Belfast Hills Partnership have been chasing fly-tippers throughout 2022 with quite a measure of success, passing on details and images of over 20 incidents of fly-tipping to local councils for investigation and often prosecution.

“Most urban fringe areas suffer from ongoing fly-tipping”, said Partnership Manager Jim Bradley, “with many assuming that there’s nothing that can be done to stop persistent offenders emptying their rubbish along quiet country lanes in the hills. We decided enough was enough and started putting up cameras to catch these polluters.”
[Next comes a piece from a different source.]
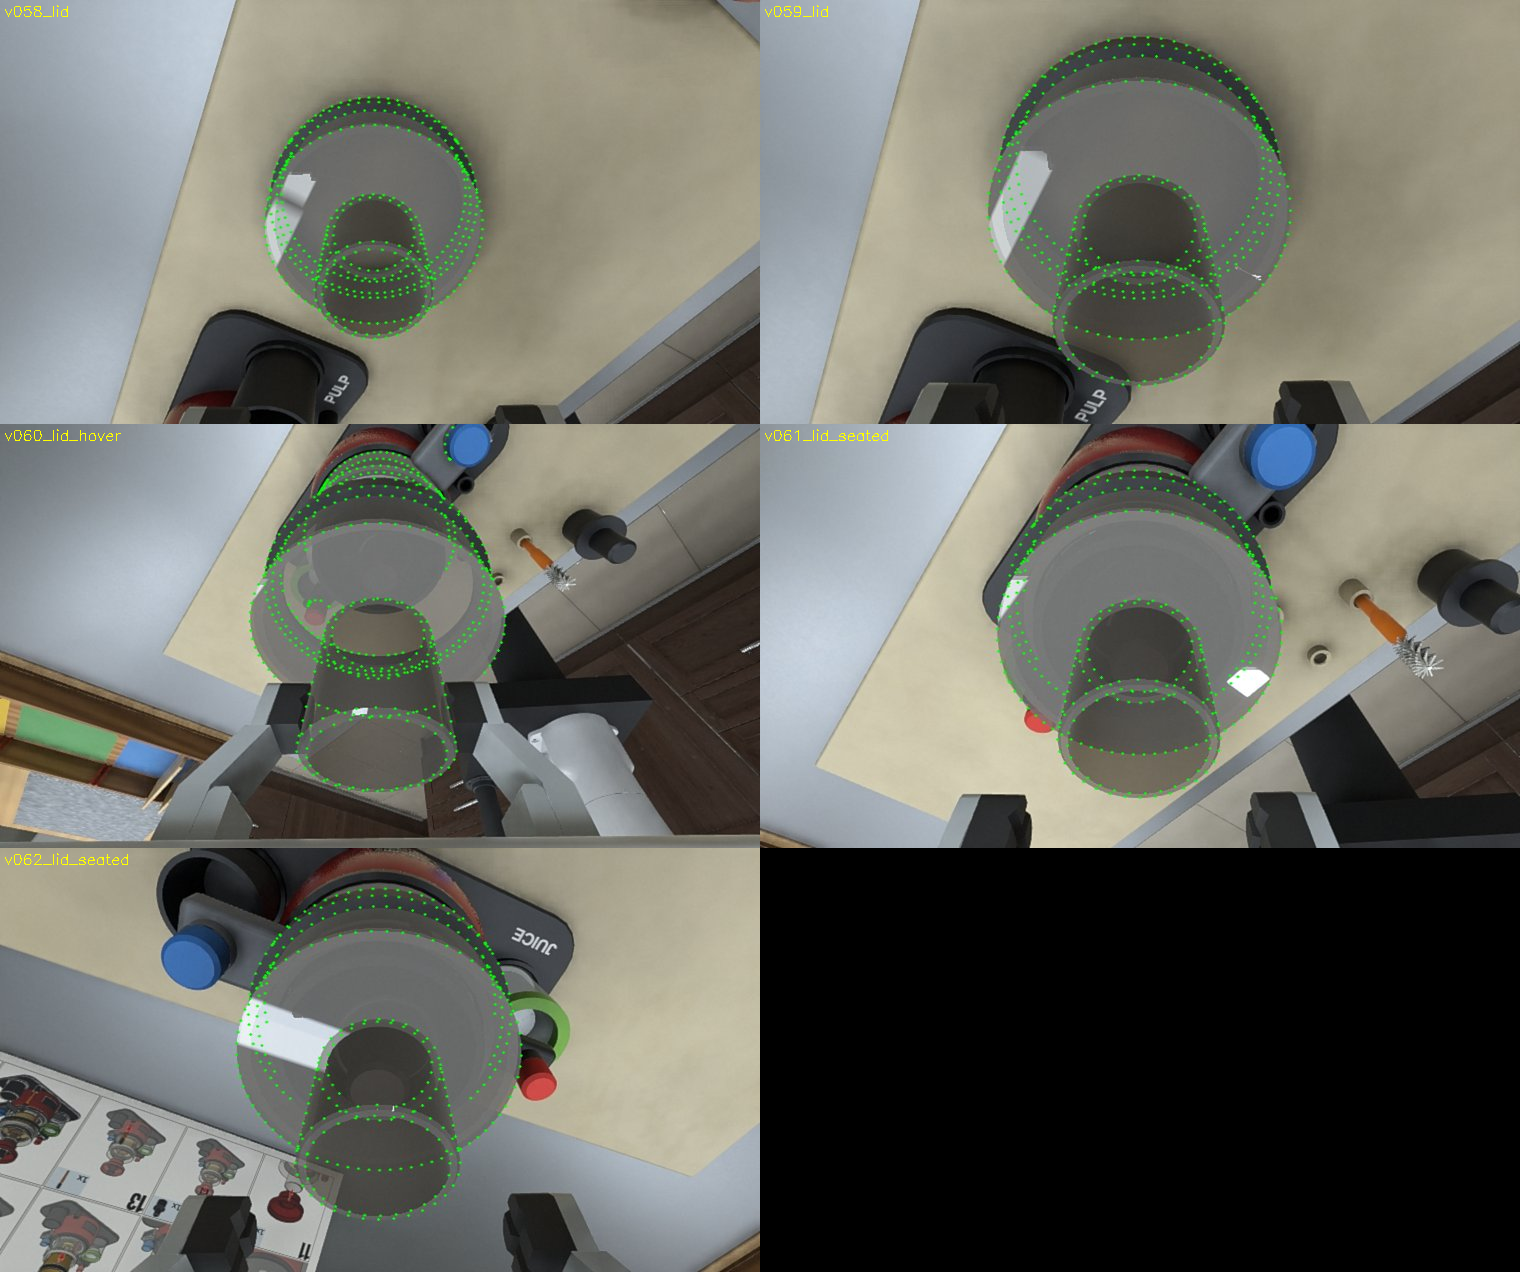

By securing funding, signage and licenses for cameras to monitor hot spots, the Partnership has been working in conjunction with local authorities to monitor and deter fly-tipping incidents

Local residents have also welcomed signage from Belfast Hills Partnership discouraging fly-tipping. They have been co-operative and supportive of the measures being taken by the charity to address this ongoing issue. BHP Wildlife Connections Officer Noel Rice highlights the effectiveness of the signage, “Residents who bear the brunt of this anti-social behaviour have told us that the presence of signage, whilst not eliminating fly-tipping, has definitely reduced the amount of incidents.”

Unfortunately, the festive season often coincides with an increase in fly-tipping around the hills. With Christmas decorations coming down and the New Year approaching a lot of people may have generated increased waste in their homes. BHP would like to remind residents to keep the hills tidy and free from waste by disposing of it properly. If not collected by a reliable person your rubbish could end up being dumped and you could be held liable.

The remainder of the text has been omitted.